Many of us have wondered whether the market has recovered
its losses and returned to normal. In this edition of Market
Leader we compare the turnaround point at the end of 2003
to today. Most airplanes are recovering nicely, especially
the turbines. However, while activity is approaching normal,
in every case, prices remain well below the peak.
So, what is going on with the remainder of the market
– airplanes that burn avgas? While the average piston
single or twin is holding its own in value – the avionics
revolution is quickly establishing two separate classes of
airplanes – glass cockpits and other. Airplanes with
no updating – no gps/comm with a moving map - are getting
lost in the crowd. Not only are buyers not adding value for
a KX155 and an old DME or ADF, they view those items as something
that will eventually have to be yanked out and replaced. On
the other hand, low time, high performance singles with new
paint and new wall-to-wall radios are selling quickly at a
$50,000 premium. Cabin class twins with new glass cockpits
(and new P&I) can bring $100,000+ more than their non-updated
counterparts.
 Piston
Singles
Activity
has been good for the ready-to-go airplanes. However, buyers
have been very unforgiving of any perceived flaw. Most are
not looking for a project. Cessna 172s, 182s (the newer the
better) are moving if priced right. The emphasis continues
to be on the simple aircraft – simple to insure and
simple to operate. In complex aircraft like Beech Bonanzas,
Cessna 210s and Piper Saratogas, avionics is becoming THE
most important selling point. While most still have KX170s
or Cessna 400 series radios, buyers want the latest moving
map with weather uplink – and are willing to pay for
it.
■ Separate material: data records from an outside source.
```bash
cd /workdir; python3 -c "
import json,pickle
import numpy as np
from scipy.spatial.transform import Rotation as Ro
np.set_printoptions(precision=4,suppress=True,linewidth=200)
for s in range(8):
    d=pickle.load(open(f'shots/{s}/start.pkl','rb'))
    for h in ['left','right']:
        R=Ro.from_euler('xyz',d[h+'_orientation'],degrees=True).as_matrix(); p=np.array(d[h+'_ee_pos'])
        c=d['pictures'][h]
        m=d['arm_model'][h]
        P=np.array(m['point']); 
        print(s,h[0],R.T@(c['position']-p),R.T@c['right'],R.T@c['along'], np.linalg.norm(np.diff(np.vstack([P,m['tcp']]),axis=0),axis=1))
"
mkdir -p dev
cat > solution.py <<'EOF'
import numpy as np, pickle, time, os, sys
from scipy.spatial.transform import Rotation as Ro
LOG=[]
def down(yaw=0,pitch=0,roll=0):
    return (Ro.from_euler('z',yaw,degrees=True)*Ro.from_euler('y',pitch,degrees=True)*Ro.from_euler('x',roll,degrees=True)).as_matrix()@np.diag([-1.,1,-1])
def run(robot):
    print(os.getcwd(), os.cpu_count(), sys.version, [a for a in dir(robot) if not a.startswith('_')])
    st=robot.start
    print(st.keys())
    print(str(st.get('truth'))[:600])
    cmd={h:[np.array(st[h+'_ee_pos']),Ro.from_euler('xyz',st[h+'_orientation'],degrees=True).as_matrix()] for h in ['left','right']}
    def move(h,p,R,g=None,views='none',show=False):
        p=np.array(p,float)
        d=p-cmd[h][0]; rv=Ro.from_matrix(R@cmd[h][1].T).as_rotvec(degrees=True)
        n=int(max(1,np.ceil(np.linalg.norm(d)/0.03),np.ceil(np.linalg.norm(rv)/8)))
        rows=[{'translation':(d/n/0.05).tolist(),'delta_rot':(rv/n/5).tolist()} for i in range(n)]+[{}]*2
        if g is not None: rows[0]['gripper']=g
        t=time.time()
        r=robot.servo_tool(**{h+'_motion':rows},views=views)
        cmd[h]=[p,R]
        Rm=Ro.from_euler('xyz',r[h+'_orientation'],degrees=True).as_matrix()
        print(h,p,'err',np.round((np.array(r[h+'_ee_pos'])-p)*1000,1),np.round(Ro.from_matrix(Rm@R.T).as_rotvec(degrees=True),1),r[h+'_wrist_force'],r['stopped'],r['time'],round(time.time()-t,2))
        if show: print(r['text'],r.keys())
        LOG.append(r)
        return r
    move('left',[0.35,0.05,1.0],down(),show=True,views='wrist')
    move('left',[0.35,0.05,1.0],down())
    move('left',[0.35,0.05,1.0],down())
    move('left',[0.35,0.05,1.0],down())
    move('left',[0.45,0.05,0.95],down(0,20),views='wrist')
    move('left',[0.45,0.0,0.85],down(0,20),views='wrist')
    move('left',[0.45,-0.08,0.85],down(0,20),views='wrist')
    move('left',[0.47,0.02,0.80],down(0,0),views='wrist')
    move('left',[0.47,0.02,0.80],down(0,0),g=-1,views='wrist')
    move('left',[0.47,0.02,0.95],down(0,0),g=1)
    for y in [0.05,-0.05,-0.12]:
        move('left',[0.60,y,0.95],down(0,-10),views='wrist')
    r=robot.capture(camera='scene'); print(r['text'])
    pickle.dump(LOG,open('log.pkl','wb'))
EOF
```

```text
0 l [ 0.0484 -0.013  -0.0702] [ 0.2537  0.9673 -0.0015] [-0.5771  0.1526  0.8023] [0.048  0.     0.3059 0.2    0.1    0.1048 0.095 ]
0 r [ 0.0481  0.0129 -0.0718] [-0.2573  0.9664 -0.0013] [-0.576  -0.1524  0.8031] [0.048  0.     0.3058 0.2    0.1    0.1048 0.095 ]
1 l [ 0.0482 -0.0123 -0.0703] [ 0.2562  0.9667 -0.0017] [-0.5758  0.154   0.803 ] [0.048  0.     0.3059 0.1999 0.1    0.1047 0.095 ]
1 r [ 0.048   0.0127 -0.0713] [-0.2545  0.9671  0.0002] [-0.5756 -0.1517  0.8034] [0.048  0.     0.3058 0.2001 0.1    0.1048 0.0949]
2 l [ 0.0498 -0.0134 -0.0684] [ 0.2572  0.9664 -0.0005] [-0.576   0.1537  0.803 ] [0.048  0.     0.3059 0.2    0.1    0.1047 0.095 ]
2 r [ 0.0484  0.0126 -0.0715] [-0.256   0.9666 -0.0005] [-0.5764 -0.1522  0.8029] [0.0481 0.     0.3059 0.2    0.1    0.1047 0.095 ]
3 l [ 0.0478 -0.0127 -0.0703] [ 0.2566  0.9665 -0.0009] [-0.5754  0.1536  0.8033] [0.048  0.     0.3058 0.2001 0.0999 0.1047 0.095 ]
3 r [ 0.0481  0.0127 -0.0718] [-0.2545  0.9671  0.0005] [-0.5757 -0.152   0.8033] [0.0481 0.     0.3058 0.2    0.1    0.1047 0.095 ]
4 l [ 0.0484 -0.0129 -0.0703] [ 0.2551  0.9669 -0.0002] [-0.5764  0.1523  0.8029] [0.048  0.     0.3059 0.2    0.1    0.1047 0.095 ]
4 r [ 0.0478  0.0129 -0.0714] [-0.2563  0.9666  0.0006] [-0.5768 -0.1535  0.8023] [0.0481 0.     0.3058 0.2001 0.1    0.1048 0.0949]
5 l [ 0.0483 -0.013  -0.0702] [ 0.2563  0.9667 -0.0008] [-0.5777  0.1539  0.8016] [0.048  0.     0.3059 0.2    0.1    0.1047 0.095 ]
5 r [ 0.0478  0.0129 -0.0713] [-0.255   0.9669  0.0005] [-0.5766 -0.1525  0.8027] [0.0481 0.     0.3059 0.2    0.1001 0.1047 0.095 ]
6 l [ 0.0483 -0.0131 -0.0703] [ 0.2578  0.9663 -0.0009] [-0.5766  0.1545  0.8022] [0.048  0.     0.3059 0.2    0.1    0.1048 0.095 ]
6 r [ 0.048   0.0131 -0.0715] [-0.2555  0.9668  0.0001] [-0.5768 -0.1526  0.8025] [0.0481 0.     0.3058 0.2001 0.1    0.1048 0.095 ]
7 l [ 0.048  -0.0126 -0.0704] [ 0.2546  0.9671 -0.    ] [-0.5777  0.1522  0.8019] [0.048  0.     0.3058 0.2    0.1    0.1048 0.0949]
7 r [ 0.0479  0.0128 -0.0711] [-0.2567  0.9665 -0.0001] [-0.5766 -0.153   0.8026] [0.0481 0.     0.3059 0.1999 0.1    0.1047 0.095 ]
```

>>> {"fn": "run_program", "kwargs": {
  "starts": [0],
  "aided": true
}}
The table below shows that light singles have done the
best since the recovery began in 2003. However, even the Cessna
172P remains nearly $10,000 below where it was in 2001.
Change in Value Since Fourth Quarter 2003
Beech A36 Bonanza 0%
Cessna 172P +10
Cessna 177B +7
Cessna 182 +2
Cessna 210N -1%
Mooney M20M -9
Piper Archer +2
Saratoga SP -1
Piston Twins
This segment continues to suffer the most due to rising
costs of operation. The only positives that we see are the
incredible bargains to be had. From Beechcraft Barons and
Dukes to Twin Commanders, there are good airplanes at great
prices. Older B55 Barons or Cessna 310s can be bought for
well below $100,000. Or, some buyers are opting for totally
refurbished Cessna 421Cs and Piper Chieftains for $600,000+.
These almost remanufactured airplanes have new everything,
including a radio package that is worthy of any jet.
Change in Value Since Fourth Quarter 2003
Beech B55 Baron -1%
Beech 58 Baron -1
Cessna 310R +2
Cessna 340A +2%
Cessna 421C +1
Piper Seneca III +1
Turboprops
Turboprops - - How much further can King Air B200 prices
go? The average B200 has gained 30% in value since the third
quarter of 2003. That is still about 8%, or $135,000, below
their high of 2000. No RVSM and reasonable operating costs
for shorter legs are keeping demand strong for just about
all airplanes in this segment. Buyers should be aware that
there is a huge range of condition out there. Values on a
$1,000,000 airplane can easily swing +/-$400,000 between rough
and runout to something with 0SOH and new P&I.
Change in Value Since Third Quarter 2003
Beech King Air C90A +9%
Beech King Air B200 +30
Cessna Conquest II +12
Jets
For the first time since 1998, there are more buyers than
late model jets. In some cases, it’s come down to who
can put up a real deposit first. Companies who have to ‘go
through channels’ or endure a lengthy check requisition
process risk losing the best airplanes. Despite recent very
healthy gains in the Challenger, Falcon and Gulfstream markets,
most jets are trading well below their record highs of 2000.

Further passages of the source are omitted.